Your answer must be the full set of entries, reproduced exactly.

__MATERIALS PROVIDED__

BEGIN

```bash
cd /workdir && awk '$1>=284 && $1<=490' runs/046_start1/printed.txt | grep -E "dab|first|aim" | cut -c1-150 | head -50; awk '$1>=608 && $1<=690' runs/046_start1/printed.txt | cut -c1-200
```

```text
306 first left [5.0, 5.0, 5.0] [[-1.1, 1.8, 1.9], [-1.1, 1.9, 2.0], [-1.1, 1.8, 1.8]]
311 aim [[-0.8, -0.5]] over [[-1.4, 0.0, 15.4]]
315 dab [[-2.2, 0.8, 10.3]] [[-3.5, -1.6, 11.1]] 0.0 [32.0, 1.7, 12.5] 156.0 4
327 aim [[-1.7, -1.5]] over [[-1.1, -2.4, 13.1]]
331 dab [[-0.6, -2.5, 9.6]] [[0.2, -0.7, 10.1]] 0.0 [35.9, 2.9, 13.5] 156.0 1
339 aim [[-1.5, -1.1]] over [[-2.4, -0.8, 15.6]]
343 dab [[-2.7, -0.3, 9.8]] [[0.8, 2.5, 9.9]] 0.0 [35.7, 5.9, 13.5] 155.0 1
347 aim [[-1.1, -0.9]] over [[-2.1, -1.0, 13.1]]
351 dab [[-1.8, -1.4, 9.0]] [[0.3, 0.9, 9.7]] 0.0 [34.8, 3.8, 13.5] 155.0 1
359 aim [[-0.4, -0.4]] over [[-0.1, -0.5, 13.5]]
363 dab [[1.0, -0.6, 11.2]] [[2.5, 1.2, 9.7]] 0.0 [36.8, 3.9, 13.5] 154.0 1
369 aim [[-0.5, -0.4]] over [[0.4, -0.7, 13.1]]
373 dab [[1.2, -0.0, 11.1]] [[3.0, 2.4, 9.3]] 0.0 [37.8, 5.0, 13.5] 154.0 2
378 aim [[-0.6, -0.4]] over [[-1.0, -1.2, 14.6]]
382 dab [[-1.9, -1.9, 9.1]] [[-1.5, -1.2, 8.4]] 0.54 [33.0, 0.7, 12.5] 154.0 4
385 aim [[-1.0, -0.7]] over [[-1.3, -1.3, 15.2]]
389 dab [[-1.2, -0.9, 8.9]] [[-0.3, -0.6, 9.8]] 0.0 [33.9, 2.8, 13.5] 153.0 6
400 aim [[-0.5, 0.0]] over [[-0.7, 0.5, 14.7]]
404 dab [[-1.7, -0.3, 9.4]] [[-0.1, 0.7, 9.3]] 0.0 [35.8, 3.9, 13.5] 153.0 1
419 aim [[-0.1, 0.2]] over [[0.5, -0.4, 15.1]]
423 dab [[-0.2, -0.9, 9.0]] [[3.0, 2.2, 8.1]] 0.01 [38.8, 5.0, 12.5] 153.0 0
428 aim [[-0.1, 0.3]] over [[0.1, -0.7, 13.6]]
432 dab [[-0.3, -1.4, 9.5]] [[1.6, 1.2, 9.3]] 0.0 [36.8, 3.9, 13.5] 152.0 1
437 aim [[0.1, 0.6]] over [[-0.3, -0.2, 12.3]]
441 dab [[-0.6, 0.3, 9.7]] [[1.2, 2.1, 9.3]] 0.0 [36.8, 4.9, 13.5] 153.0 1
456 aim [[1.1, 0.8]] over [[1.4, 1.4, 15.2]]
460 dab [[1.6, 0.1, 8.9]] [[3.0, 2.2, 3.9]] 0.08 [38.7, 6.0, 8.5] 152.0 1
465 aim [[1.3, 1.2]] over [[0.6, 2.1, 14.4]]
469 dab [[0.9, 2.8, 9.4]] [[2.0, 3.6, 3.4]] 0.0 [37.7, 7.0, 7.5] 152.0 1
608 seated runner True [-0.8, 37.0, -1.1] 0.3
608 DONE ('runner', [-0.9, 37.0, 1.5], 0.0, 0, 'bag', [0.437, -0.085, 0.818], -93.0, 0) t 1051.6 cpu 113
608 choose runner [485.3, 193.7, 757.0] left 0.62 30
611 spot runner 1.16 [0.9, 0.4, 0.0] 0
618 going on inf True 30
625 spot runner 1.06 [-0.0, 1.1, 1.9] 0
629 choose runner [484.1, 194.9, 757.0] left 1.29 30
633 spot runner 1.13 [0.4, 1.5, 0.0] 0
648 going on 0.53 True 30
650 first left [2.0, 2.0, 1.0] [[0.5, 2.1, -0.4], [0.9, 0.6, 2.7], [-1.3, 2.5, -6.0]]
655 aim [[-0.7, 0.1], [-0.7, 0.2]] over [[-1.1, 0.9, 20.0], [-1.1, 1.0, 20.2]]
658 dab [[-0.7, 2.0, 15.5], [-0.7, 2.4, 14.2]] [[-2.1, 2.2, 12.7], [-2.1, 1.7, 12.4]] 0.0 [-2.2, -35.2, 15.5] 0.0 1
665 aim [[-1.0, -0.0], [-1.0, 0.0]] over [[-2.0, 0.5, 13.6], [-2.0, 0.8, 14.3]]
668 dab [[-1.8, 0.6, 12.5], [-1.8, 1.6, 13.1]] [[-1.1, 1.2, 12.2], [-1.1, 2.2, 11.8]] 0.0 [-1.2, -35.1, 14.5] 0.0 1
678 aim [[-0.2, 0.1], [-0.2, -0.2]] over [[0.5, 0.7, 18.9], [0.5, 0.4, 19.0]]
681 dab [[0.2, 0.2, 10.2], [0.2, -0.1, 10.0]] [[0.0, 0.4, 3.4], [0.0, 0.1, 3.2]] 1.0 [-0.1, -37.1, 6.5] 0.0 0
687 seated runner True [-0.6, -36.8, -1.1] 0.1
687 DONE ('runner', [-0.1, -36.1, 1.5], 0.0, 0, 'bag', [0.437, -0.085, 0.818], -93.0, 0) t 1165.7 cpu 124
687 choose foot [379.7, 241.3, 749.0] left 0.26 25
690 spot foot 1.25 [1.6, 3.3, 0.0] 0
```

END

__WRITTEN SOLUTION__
```bash
cd /workdir && awk '$1>=284 && $1<=490' runs/046_start1/printed.txt | grep -E "dab|first|aim" | cut -c1-150 | head -50; awk '$1>=608 && $1<=690' runs/046_start1/printed.txt | cut -c1-200
```

```text
306 first left [5.0, 5.0, 5.0] [[-1.1, 1.8, 1.9], [-1.1, 1.9, 2.0], [-1.1, 1.8, 1.8]]
311 aim [[-0.8, -0.5]] over [[-1.4, 0.0, 15.4]]
315 dab [[-2.2, 0.8, 10.3]] [[-3.5, -1.6, 11.1]] 0.0 [32.0, 1.7, 12.5] 156.0 4
327 aim [[-1.7, -1.5]] over [[-1.1, -2.4, 13.1]]
331 dab [[-0.6, -2.5, 9.6]] [[0.2, -0.7, 10.1]] 0.0 [35.9, 2.9, 13.5] 156.0 1
339 aim [[-1.5, -1.1]] over [[-2.4, -0.8, 15.6]]
343 dab [[-2.7, -0.3, 9.8]] [[0.8, 2.5, 9.9]] 0.0 [35.7, 5.9, 13.5] 155.0 1
347 aim [[-1.1, -0.9]] over [[-2.1, -1.0, 13.1]]
351 dab [[-1.8, -1.4, 9.0]] [[0.3, 0.9, 9.7]] 0.0 [34.8, 3.8, 13.5] 155.0 1
359 aim [[-0.4, -0.4]] over [[-0.1, -0.5, 13.5]]
363 dab [[1.0, -0.6, 11.2]] [[2.5, 1.2, 9.7]] 0.0 [36.8, 3.9, 13.5] 154.0 1
369 aim [[-0.5, -0.4]] over [[0.4, -0.7, 13.1]]
373 dab [[1.2, -0.0, 11.1]] [[3.0, 2.4, 9.3]] 0.0 [37.8, 5.0, 13.5] 154.0 2
378 aim [[-0.6, -0.4]] over [[-1.0, -1.2, 14.6]]
382 dab [[-1.9, -1.9, 9.1]] [[-1.5, -1.2, 8.4]] 0.54 [33.0, 0.7, 12.5] 154.0 4
385 aim [[-1.0, -0.7]] over [[-1.3, -1.3, 15.2]]
389 dab [[-1.2, -0.9, 8.9]] [[-0.3, -0.6, 9.8]] 0.0 [33.9, 2.8, 13.5] 153.0 6
400 aim [[-0.5, 0.0]] over [[-0.7, 0.5, 14.7]]
404 dab [[-1.7, -0.3, 9.4]] [[-0.1, 0.7, 9.3]] 0.0 [35.8, 3.9, 13.5] 153.0 1
419 aim [[-0.1, 0.2]] over [[0.5, -0.4, 15.1]]
423 dab [[-0.2, -0.9, 9.0]] [[3.0, 2.2, 8.1]] 0.01 [38.8, 5.0, 12.5] 153.0 0
428 aim [[-0.1, 0.3]] over [[0.1, -0.7, 13.6]]
432 dab [[-0.3, -1.4, 9.5]] [[1.6, 1.2, 9.3]] 0.0 [36.8, 3.9, 13.5] 152.0 1
437 aim [[0.1, 0.6]] over [[-0.3, -0.2, 12.3]]
441 dab [[-0.6, 0.3, 9.7]] [[1.2, 2.1, 9.3]] 0.0 [36.8, 4.9, 13.5] 153.0 1
456 aim [[1.1, 0.8]] over [[1.4, 1.4, 15.2]]
460 dab [[1.6, 0.1, 8.9]] [[3.0, 2.2, 3.9]] 0.08 [38.7, 6.0, 8.5] 152.0 1
465 aim [[1.3, 1.2]] over [[0.6, 2.1, 14.4]]
469 dab [[0.9, 2.8, 9.4]] [[2.0, 3.6, 3.4]] 0.0 [37.7, 7.0, 7.5] 152.0 1
608 seated runner True [-0.8, 37.0, -1.1] 0.3
608 DONE ('runner', [-0.9, 37.0, 1.5], 0.0, 0, 'bag', [0.437, -0.085, 0.818], -93.0, 0) t 1051.6 cpu 113
608 choose runner [485.3, 193.7, 757.0] left 0.62 30
611 spot runner 1.16 [0.9, 0.4, 0.0] 0
618 going on inf True 30
625 spot runner 1.06 [-0.0, 1.1, 1.9] 0
629 choose runner [484.1, 194.9, 757.0] left 1.29 30
633 spot runner 1.13 [0.4, 1.5, 0.0] 0
648 going on 0.53 True 30
650 first left [2.0, 2.0, 1.0] [[0.5, 2.1, -0.4], [0.9, 0.6, 2.7], [-1.3, 2.5, -6.0]]
655 aim [[-0.7, 0.1], [-0.7, 0.2]] over [[-1.1, 0.9, 20.0], [-1.1, 1.0, 20.2]]
658 dab [[-0.7, 2.0, 15.5], [-0.7, 2.4, 14.2]] [[-2.1, 2.2, 12.7], [-2.1, 1.7, 12.4]] 0.0 [-2.2, -35.2, 15.5] 0.0 1
665 aim [[-1.0, -0.0], [-1.0, 0.0]] over [[-2.0, 0.5, 13.6], [-2.0, 0.8, 14.3]]
668 dab [[-1.8, 0.6, 12.5], [-1.8, 1.6, 13.1]] [[-1.1, 1.2, 12.2], [-1.1, 2.2, 11.8]] 0.0 [-1.2, -35.1, 14.5] 0.0 1
678 aim [[-0.2, 0.1], [-0.2, -0.2]] over [[0.5, 0.7, 18.9], [0.5, 0.4, 19.0]]
681 dab [[0.2, 0.2, 10.2], [0.2, -0.1, 10.0]] [[0.0, 0.4, 3.4], [0.0, 0.1, 3.2]] 1.0 [-0.1, -37.1, 6.5] 0.0 0
687 seated runner True [-0.6, -36.8, -1.1] 0.1
687 DONE ('runner', [-0.1, -36.1, 1.5], 0.0, 0, 'bag', [0.437, -0.085, 0.818], -93.0, 0) t 1165.7 cpu 124
687 choose foot [379.7, 241.3, 749.0] left 0.26 25
690 spot foot 1.25 [1.6, 3.3, 0.0] 0
```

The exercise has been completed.